All solid cancers contain regions with very low cellular oxygen concentrations. These are known as hypoxic regions, and this hypoxia can either be acute or chronic. In acute hypoxia, temporary changes in oxygen flow lead to transient, exceptionally low oxygen concentrations; chronic, long-lasting hypoxia, which is not as severe, occurs in parts of the tumour that are located far from blood vessels. Hypoxia in cancer cells is associated with DNA damage and metastasis, and tumours with constant high levels of hypoxia have a poor prognosis.
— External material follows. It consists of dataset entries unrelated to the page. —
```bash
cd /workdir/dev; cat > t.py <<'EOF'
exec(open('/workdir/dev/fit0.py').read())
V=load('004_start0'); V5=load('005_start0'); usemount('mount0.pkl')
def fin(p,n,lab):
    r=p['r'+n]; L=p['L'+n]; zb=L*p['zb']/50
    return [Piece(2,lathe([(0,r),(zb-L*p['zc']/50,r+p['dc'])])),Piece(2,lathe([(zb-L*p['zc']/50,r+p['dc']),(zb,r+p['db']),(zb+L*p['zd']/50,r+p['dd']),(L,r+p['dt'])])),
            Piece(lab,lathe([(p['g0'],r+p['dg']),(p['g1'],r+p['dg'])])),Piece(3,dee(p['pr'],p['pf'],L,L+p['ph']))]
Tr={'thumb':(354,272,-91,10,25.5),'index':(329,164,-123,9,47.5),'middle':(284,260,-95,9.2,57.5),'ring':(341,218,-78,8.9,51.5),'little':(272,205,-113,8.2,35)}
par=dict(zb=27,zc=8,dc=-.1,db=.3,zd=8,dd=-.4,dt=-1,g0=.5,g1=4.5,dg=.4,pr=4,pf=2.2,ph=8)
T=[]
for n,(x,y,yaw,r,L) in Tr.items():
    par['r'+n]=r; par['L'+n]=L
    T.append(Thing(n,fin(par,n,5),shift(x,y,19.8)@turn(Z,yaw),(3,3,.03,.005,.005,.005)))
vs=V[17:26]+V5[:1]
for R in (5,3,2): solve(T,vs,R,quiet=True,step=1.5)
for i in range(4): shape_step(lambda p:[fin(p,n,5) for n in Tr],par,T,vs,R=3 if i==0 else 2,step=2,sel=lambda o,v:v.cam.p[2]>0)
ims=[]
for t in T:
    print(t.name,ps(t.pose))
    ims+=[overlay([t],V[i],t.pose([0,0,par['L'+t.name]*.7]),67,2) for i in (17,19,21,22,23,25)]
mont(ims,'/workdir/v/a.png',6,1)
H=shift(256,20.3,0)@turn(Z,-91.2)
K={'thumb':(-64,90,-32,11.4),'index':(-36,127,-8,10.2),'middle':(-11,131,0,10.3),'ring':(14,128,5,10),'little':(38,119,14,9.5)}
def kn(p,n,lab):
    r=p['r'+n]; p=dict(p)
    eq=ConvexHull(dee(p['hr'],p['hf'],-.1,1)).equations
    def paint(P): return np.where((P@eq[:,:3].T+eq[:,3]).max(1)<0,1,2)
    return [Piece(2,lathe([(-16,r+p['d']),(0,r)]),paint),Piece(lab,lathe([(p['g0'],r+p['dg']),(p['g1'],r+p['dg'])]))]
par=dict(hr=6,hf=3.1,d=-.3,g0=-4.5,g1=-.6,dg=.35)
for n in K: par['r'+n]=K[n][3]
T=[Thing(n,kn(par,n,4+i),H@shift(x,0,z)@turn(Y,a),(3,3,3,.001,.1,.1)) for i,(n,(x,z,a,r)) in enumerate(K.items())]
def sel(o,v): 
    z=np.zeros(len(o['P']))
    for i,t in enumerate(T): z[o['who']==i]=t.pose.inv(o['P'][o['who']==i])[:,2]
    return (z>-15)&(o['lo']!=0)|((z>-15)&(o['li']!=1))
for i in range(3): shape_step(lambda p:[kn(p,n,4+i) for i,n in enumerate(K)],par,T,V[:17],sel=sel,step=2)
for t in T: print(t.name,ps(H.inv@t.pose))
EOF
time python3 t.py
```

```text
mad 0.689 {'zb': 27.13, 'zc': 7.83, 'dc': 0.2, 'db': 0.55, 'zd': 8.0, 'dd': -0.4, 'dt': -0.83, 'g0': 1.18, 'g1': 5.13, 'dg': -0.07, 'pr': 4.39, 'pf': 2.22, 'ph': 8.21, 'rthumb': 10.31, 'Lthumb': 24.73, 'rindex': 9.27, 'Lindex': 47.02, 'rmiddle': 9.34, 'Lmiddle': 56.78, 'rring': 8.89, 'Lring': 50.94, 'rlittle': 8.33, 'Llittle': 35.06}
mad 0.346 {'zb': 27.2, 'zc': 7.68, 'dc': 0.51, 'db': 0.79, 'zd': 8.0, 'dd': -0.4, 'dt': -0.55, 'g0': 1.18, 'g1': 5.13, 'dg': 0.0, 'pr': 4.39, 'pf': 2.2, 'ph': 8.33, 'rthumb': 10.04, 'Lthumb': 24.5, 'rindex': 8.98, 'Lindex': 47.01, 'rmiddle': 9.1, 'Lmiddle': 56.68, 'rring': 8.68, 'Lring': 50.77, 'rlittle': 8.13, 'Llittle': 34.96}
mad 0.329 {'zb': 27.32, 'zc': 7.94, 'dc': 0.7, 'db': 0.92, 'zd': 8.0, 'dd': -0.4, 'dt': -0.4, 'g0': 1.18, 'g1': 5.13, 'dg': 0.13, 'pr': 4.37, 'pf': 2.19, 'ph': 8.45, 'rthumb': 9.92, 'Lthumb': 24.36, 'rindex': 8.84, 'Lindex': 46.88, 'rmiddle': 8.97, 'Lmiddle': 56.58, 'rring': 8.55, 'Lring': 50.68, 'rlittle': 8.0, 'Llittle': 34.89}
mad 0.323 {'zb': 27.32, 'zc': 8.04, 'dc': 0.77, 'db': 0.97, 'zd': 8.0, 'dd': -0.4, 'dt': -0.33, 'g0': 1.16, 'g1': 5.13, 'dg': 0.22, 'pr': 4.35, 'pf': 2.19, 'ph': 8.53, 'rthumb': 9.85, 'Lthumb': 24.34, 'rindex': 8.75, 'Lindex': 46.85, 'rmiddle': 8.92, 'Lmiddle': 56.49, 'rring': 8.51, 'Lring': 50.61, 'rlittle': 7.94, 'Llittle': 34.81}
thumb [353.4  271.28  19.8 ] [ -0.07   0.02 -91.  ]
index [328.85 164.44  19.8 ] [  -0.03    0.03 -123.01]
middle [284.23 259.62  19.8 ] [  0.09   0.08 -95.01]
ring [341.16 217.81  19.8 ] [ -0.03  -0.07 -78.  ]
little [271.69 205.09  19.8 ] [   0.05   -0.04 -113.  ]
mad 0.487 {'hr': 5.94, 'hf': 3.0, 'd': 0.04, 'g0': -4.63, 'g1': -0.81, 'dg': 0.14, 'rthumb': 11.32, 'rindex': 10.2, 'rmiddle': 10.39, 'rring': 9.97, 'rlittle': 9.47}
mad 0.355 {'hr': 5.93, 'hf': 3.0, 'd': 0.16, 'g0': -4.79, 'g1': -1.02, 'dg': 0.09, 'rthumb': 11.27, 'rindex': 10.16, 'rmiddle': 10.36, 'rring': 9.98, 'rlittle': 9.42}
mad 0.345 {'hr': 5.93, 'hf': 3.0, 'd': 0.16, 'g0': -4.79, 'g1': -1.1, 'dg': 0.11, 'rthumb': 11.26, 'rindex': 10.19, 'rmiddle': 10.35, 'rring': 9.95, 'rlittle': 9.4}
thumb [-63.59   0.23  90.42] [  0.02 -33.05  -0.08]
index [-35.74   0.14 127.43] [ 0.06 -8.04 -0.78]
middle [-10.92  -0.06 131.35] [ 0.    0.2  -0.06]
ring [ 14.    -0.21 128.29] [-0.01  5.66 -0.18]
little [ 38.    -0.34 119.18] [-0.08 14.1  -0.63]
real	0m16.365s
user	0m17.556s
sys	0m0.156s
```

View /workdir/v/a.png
Recent studies have shown that either severe or acute hypoxia can induce defects in the homologous recombination (HR) pathway, which is involved in the repair of double-stranded DNA breaks. This is the DNA repair pathway that is compromised in tumours that have mutations in the BRCA1/BRCA2 genes and that are sensitive to the class of investigational drugs that inhibit the enzyme poly (ADP-ribose) polymerase-1 (PARP). A group of researchers at Princess Margaret Hospital, Toronto, Canada, led by Robert Bristow and working with collaborators in Oxford, UK and Armilla, Spain, has now investigated the sensitivity of hypoxic cancer cells to PARP inhibition [1].

Hypoxia is known to decrease the expression of a number of genes involved in the HR pathway, including RAD51, RAD52, RAD54 and the BRCA genes. Bristow and his co-workers first explored the effect of hypoxia on gene expression in tumour cells by testing RAD51 expression in immortalized murine embryonic fibroblasts (MEFs) under conditions that mimic both the acute (16 hours at 0.02% O₂) and the chronic (72 hours at 0.2% O₂) hypoxic conditions found in tumours. Decreased RAD51 expression was observed under both hypoxic conditions, independent of the level of expression of the hypoxia inducible factor HIF-1a. Furthermore, MEF cells in which the PARP gene had been deleted were found to be unable to adapt to hypoxic conditions.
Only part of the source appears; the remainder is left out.